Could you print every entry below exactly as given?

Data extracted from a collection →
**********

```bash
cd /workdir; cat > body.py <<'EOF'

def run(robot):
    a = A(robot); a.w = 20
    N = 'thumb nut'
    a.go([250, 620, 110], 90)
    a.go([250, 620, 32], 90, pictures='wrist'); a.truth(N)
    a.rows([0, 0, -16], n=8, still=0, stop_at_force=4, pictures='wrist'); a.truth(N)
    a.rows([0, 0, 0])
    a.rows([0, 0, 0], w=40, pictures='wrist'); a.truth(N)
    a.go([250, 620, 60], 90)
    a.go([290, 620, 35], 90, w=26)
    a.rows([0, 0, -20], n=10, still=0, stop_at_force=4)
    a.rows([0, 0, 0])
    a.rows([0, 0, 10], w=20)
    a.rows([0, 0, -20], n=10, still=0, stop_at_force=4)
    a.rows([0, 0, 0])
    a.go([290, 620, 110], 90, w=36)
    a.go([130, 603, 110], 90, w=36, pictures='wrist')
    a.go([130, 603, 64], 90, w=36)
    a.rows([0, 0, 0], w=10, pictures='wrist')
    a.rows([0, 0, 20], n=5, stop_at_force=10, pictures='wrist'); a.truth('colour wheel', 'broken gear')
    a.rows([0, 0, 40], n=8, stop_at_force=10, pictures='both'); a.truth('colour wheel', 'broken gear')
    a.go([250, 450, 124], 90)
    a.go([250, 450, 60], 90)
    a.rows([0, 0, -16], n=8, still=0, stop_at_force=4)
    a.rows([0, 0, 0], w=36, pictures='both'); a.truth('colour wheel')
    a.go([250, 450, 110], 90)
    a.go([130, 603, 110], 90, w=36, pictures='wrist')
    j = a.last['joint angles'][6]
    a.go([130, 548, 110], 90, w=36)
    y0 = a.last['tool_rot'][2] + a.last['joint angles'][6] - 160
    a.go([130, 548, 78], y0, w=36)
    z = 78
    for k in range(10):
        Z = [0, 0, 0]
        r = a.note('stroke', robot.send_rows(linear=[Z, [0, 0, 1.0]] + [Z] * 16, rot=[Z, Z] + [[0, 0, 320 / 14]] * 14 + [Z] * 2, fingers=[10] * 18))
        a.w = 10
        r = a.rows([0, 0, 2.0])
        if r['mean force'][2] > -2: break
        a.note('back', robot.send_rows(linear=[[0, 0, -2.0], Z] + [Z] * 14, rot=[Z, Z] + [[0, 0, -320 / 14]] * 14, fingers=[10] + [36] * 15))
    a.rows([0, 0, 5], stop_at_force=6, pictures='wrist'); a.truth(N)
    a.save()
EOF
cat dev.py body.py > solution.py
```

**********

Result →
```bash
cd /workdir; cat > body.py <<'EOF'

def run(robot):
    a = A(robot); a.w = 20
    N = 'thumb nut'
    a.go([250, 620, 110], 90)
    a.go([250, 620, 32], 90, pictures='wrist'); a.truth(N)
    a.rows([0, 0, -16], n=8, still=0, stop_at_force=4, pictures='wrist'); a.truth(N)
    a.rows([0, 0, 0])
    a.rows([0, 0, 0], w=40, pictures='wrist'); a.truth(N)
    a.go([250, 620, 60], 90)
    a.go([290, 620, 35], 90, w=26)
    a.rows([0, 0, -20], n=10, still=0, stop_at_force=4)
    a.rows([0, 0, 0])
    a.rows([0, 0, 10], w=20)
    a.rows([0, 0, -20], n=10, still=0, stop_at_force=4)
    a.rows([0, 0, 0])
    a.go([290, 620, 110], 90, w=36)
    a.go([130, 603, 110], 90, w=36, pictures='wrist')
    a.go([130, 603, 64], 90, w=36)
    a.rows([0, 0, 0], w=10, pictures='wrist')
    a.rows([0, 0, 20], n=5, stop_at_force=10, pictures='wrist'); a.truth('colour wheel', 'broken gear')
    a.rows([0, 0, 40], n=8, stop_at_force=10, pictures='both'); a.truth('colour wheel', 'broken gear')
    a.go([250, 450, 124], 90)
    a.go([250, 450, 60], 90)
    a.rows([0, 0, -16], n=8, still=0, stop_at_force=4)
    a.rows([0, 0, 0], w=36, pictures='both'); a.truth('colour wheel')
    a.go([250, 450, 110], 90)
    a.go([130, 603, 110], 90, w=36, pictures='wrist')
    j = a.last['joint angles'][6]
    a.go([130, 548, 110], 90, w=36)
    y0 = a.last['tool_rot'][2] + a.last['joint angles'][6] - 160
    a.go([130, 548, 78], y0, w=36)
    z = 78
    for k in range(10):
        Z = [0, 0, 0]
        r = a.note('stroke', robot.send_rows(linear=[Z, [0, 0, 1.0]] + [Z] * 16, rot=[Z, Z] + [[0, 0, 320 / 14]] * 14 + [Z] * 2, fingers=[10] * 18))
        a.w = 10
        r = a.rows([0, 0, 2.0])
        if r['mean force'][2] > -2: break
        a.note('back', robot.send_rows(linear=[[0, 0, -2.0], Z] + [Z] * 14, rot=[Z, Z] + [[0, 0, -320 / 14]] * 14, fingers=[10] + [36] * 15))
    a.rows([0, 0, 5], stop_at_force=6, pictures='wrist'); a.truth(N)
    a.save()
EOF
cat dev.py body.py > solution.py
```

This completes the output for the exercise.